Mitochondrial dysfunction triggers actin polymerization necessary for rapid glycolytic activation

Abstract

Mitochondrial damage represents a dramatic change in cellular homeostasis, necessitating rapid responses. One rapid response is peri-mitochondrial actin polymerization, termed ADA (acute damage-induced actin). The consequences of ADA are not fully understood. Here we show that ADA is necessary for rapid glycolytic activation upon inhibition of mitochondrial ATP production in multiple cells, including mouse embryonic fibroblasts and effector CD8+ T lymphocytes, for which glycolysis is an important source of ATP and biosynthetic molecules.
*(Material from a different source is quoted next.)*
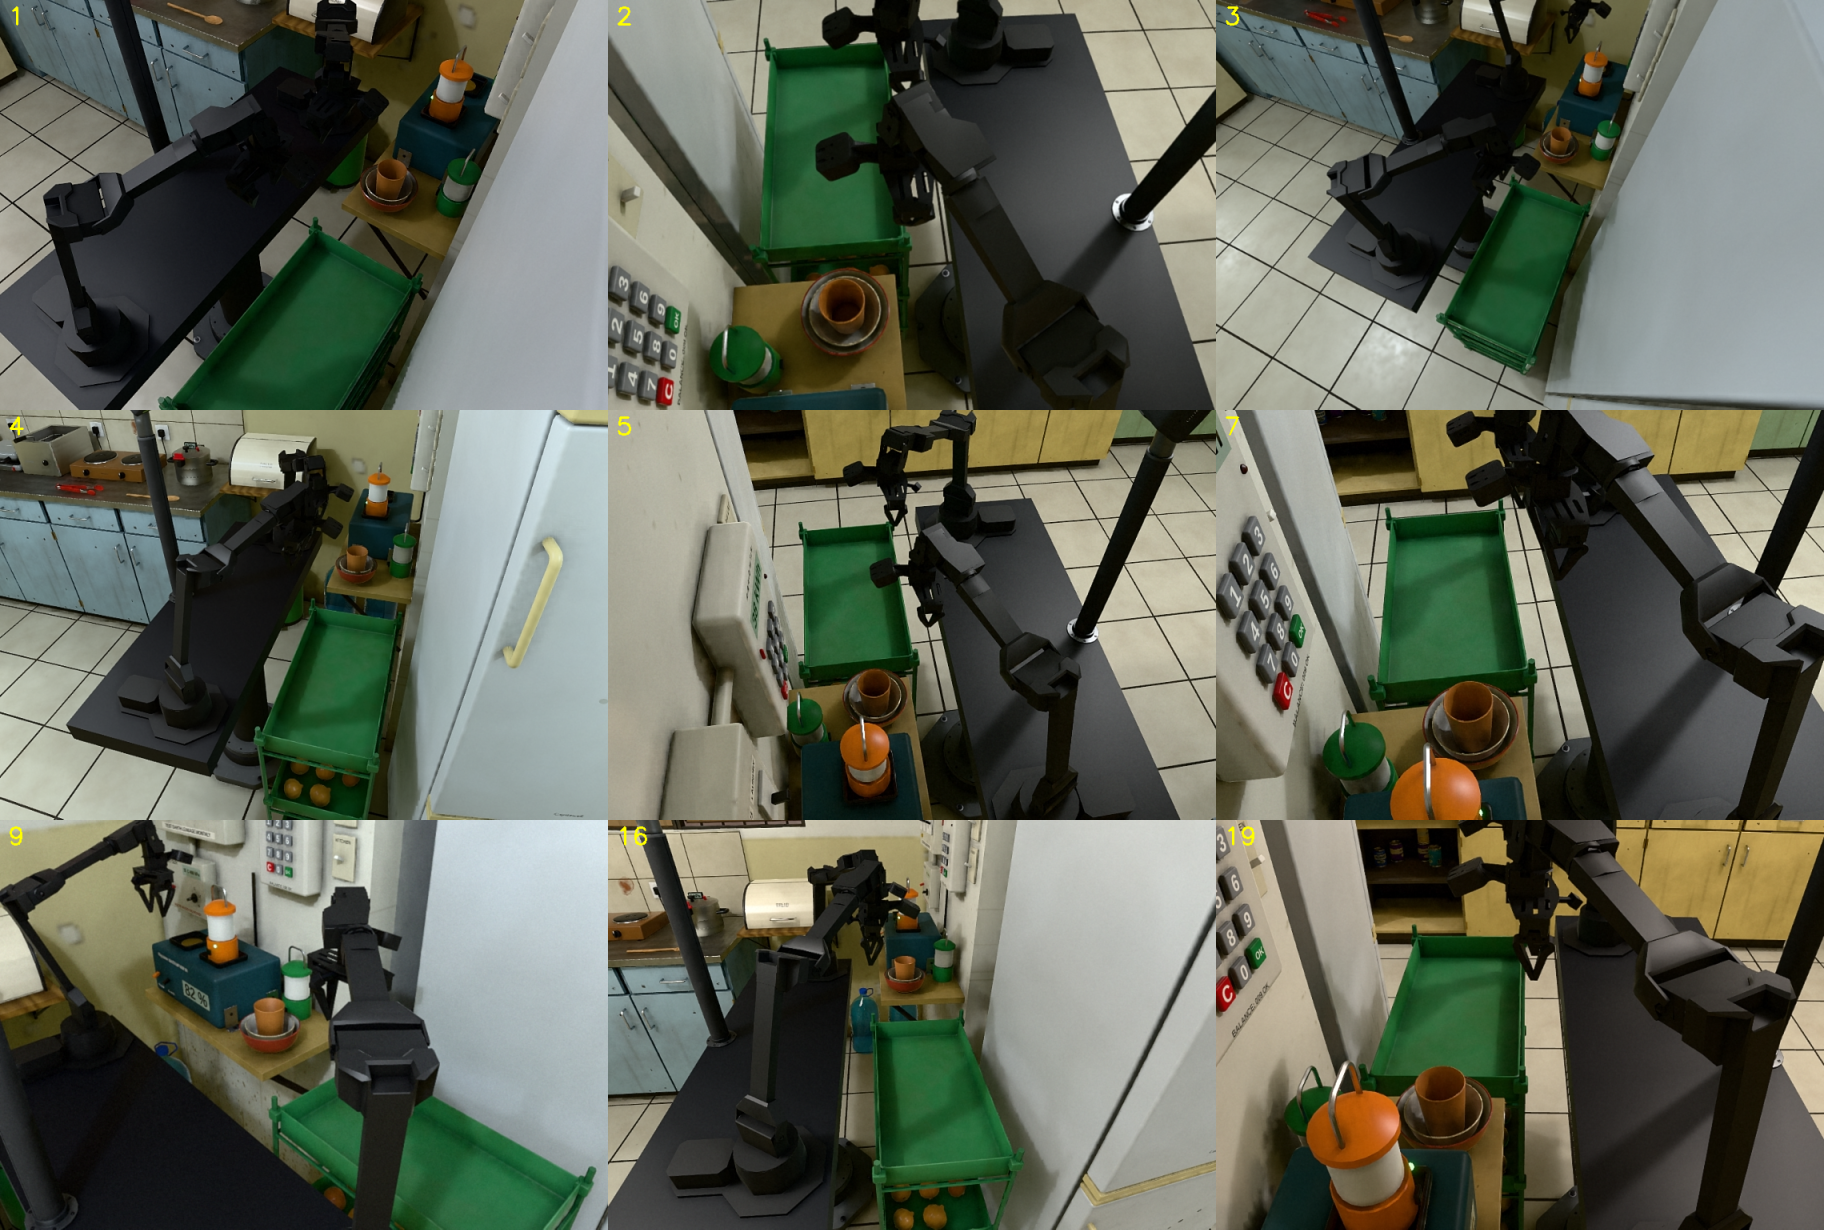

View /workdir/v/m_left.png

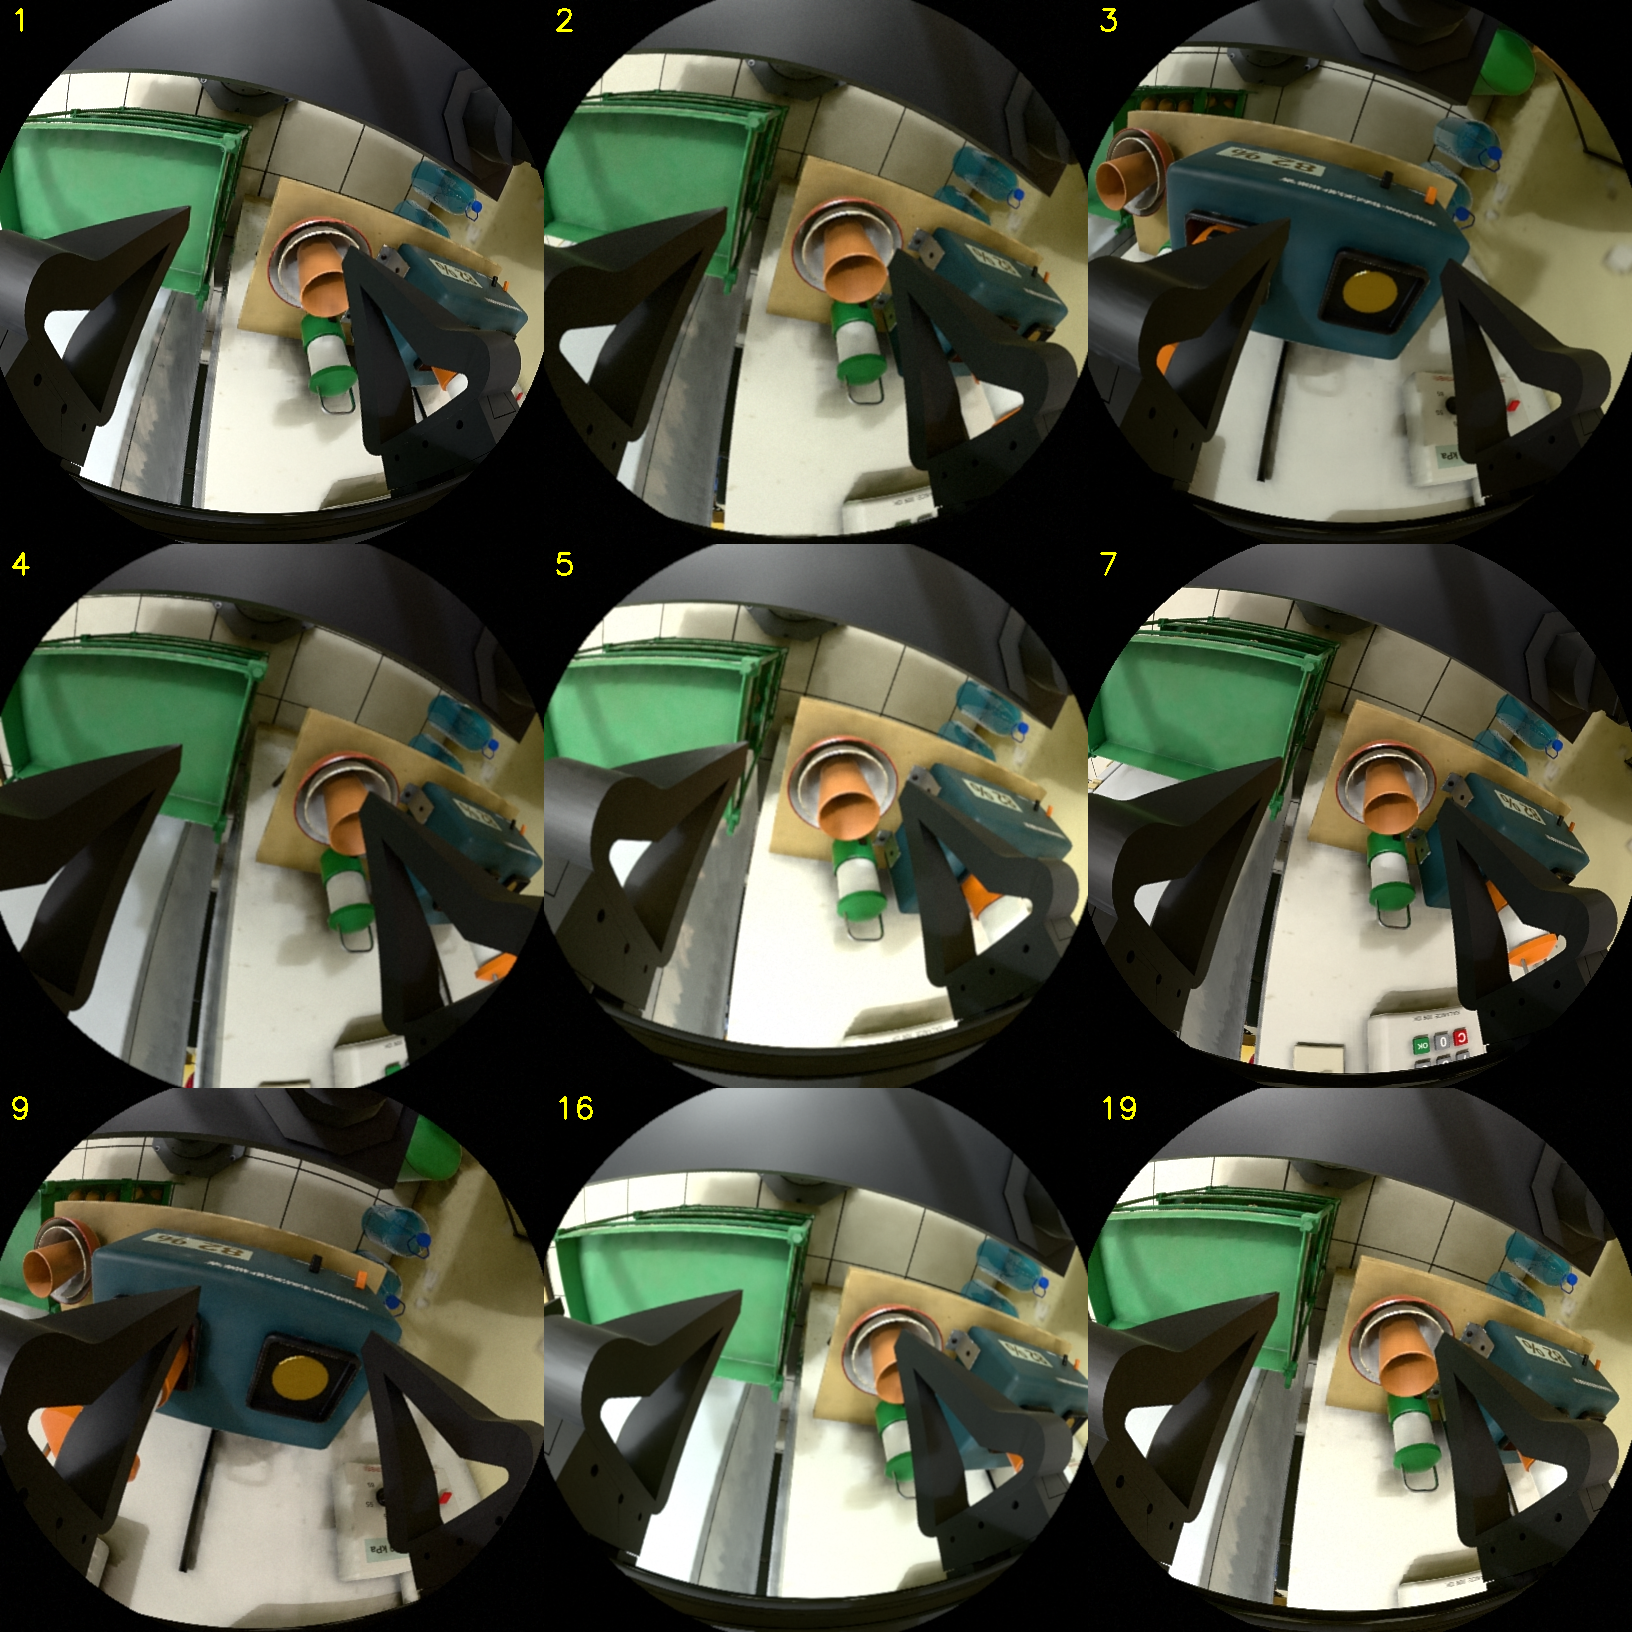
Treatments that induce ADA include CCCP, antimycin A, rotenone, oligomycin, and hypoxia. The Arp2/3 complex inhibitor CK666 or the mitochondrial sodium-calcium exchanger (NCLX) inhibitor CGP37157, applied simultaneously with the ADA stimulus, inhibit both ADA and the glycolytic increase within 5-min, suggesting that ADA is necessary for glycolytic stimulation. Two situations causing chronic reductions in mitochondrial ATP production, ethidium bromide treatment (to deplete mitochondrial DNA) and mutation to the NDUFS4 subunit of complex 1 of the electron transport chain, cause persistent peri-mitochondrial actin filaments of similar morphology to ADA. Both peri-mitochondrial actin loss and a 20% ATP decrease occur within 10 min of CK666 treatment in NDUFS4 knock-out cells. We propose that ADA is necessary for rapid glycolytic activation upon mitochondrial impairment, to re-establish ATP production.